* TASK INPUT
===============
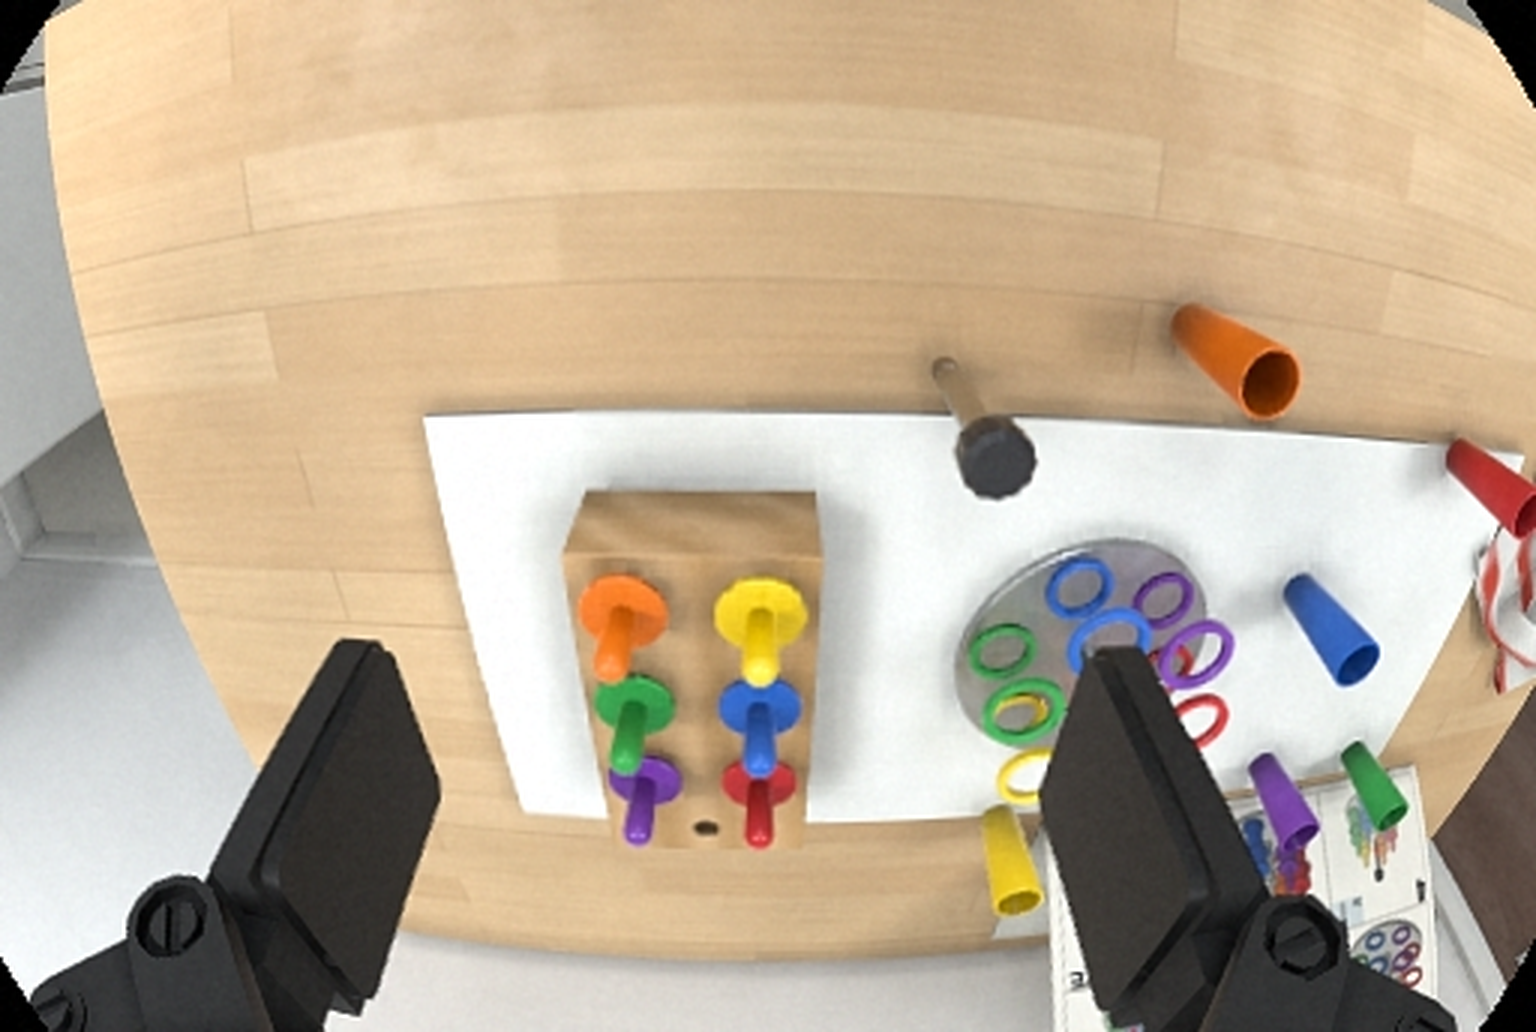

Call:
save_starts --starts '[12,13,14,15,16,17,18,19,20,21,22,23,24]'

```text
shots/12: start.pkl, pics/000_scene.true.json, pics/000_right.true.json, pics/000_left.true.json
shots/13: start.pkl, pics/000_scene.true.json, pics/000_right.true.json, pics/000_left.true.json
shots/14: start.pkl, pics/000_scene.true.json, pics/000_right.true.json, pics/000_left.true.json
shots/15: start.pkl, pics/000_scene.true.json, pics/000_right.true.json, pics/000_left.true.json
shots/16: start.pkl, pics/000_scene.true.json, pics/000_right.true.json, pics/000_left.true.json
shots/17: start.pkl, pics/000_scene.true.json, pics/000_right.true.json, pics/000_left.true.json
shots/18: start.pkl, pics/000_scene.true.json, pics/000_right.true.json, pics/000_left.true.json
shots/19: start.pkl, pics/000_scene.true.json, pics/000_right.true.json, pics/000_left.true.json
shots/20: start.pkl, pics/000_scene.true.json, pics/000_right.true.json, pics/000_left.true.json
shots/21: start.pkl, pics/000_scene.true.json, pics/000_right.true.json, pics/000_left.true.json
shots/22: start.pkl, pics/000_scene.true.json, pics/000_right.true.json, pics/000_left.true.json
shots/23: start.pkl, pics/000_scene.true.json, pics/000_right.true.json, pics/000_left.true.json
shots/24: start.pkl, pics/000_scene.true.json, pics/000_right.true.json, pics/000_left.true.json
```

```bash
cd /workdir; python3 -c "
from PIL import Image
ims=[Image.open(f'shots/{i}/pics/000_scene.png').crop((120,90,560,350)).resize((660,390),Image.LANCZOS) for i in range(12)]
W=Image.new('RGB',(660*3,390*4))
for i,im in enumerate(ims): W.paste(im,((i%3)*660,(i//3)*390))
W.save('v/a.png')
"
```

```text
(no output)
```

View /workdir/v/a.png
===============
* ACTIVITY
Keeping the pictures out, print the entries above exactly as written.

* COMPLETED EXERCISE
Call:
save_starts --starts '[12,13,14,15,16,17,18,19,20,21,22,23,24]'

```text
shots/12: start.pkl, pics/000_scene.true.json, pics/000_right.true.json, pics/000_left.true.json
shots/13: start.pkl, pics/000_scene.true.json, pics/000_right.true.json, pics/000_left.true.json
shots/14: start.pkl, pics/000_scene.true.json, pics/000_right.true.json, pics/000_left.true.json
shots/15: start.pkl, pics/000_scene.true.json, pics/000_right.true.json, pics/000_left.true.json
shots/16: start.pkl, pics/000_scene.true.json, pics/000_right.true.json, pics/000_left.true.json
shots/17: start.pkl, pics/000_scene.true.json, pics/000_right.true.json, pics/000_left.true.json
shots/18: start.pkl, pics/000_scene.true.json, pics/000_right.true.json, pics/000_left.true.json
shots/19: start.pkl, pics/000_scene.true.json, pics/000_right.true.json, pics/000_left.true.json
shots/20: start.pkl, pics/000_scene.true.json, pics/000_right.true.json, pics/000_left.true.json
shots/21: start.pkl, pics/000_scene.true.json, pics/000_right.true.json, pics/000_left.true.json
shots/22: start.pkl, pics/000_scene.true.json, pics/000_right.true.json, pics/000_left.true.json
shots/23: start.pkl, pics/000_scene.true.json, pics/000_right.true.json, pics/000_left.true.json
shots/24: start.pkl, pics/000_scene.true.json, pics/000_right.true.json, pics/000_left.true.json
```

```bash
cd /workdir; python3 -c "
from PIL import Image
ims=[Image.open(f'shots/{i}/pics/000_scene.png').crop((120,90,560,350)).resize((660,390),Image.LANCZOS) for i in range(12)]
W=Image.new('RGB',(660*3,390*4))
for i,im in enumerate(ims): W.paste(im,((i%3)*660,(i//3)*390))
W.save('v/a.png')
"
```

```text
(no output)
```

View /workdir/v/a.png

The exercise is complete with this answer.